Well, I for one am interested in the effects of TZDs on beta cell function and would like to see whether long-term treatment in this population can delay or prevent microvascular complications and progression of atherosclerosis.  These questions might be addressed by additional analyses and further study during the next phase of the DREAM trial.  In particular, we’re likely to get a good sense of the effects of rosi on atherosclerotic plaque progression, thanks to a subset of subjects who had annual carotid ultrasonography.  I’m less sanguine about the ability of the study to answer these other important questions.

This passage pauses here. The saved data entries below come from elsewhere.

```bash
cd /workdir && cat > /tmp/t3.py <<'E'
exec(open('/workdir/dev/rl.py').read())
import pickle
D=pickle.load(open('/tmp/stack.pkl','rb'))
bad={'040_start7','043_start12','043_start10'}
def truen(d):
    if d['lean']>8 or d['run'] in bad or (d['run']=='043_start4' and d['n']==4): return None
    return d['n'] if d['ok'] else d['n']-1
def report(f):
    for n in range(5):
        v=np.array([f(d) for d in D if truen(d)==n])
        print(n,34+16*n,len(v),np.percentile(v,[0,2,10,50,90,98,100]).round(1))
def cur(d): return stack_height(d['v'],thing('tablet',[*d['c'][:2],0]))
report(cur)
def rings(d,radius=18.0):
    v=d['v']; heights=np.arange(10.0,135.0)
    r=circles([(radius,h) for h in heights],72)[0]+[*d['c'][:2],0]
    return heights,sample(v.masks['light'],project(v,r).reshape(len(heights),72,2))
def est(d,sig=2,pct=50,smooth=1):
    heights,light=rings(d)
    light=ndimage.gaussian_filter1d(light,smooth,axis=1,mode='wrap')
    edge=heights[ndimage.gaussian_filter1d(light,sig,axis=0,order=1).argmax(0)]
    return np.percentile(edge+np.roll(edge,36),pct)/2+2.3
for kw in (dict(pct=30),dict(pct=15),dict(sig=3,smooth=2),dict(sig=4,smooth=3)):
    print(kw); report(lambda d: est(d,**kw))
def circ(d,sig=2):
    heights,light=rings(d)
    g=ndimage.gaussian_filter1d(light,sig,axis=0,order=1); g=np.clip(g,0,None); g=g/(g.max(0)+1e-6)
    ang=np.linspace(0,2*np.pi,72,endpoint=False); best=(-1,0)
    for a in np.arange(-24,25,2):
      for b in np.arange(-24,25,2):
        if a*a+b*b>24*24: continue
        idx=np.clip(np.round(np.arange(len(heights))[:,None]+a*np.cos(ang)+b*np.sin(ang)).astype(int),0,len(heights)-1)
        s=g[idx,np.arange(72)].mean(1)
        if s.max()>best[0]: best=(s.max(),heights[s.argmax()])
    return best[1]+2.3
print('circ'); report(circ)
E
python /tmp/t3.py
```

Preventing diabetes with anything but lifestyle intervention is going to be a tough sell for any company that attempts it.  An ideal preventive would dramatically reduce the risk of developing not just progression of dysglycemia but also the vascular complications related to such progression.  Short of this demonstration, which might be too much to ask of any single drug-development program, a drug therapy would have to reduce the risk of developing diabetes to an extent greater than that achievable by intensive lifestyle modification alone (i.e. by more than 50-60% compared with routine lifestyle instruction), with evidence of superior adherence to therapy and minimally increased risk helping to make the case.  Perhaps these hurdles are more than any single drug can deliver.  Or perhaps not.

If the theory that diabetes progresses via gradual impairment of beta cells is correct, it is arguably realistic to think that a drug with prescriber-friendly characteristics is within our sights.  Perhaps long-acting exenatide or the emerging DPP-IV inhibitors will be the first such drugs.  We won’t know until the studies are done.  Can you imagine how those studies will be pitched?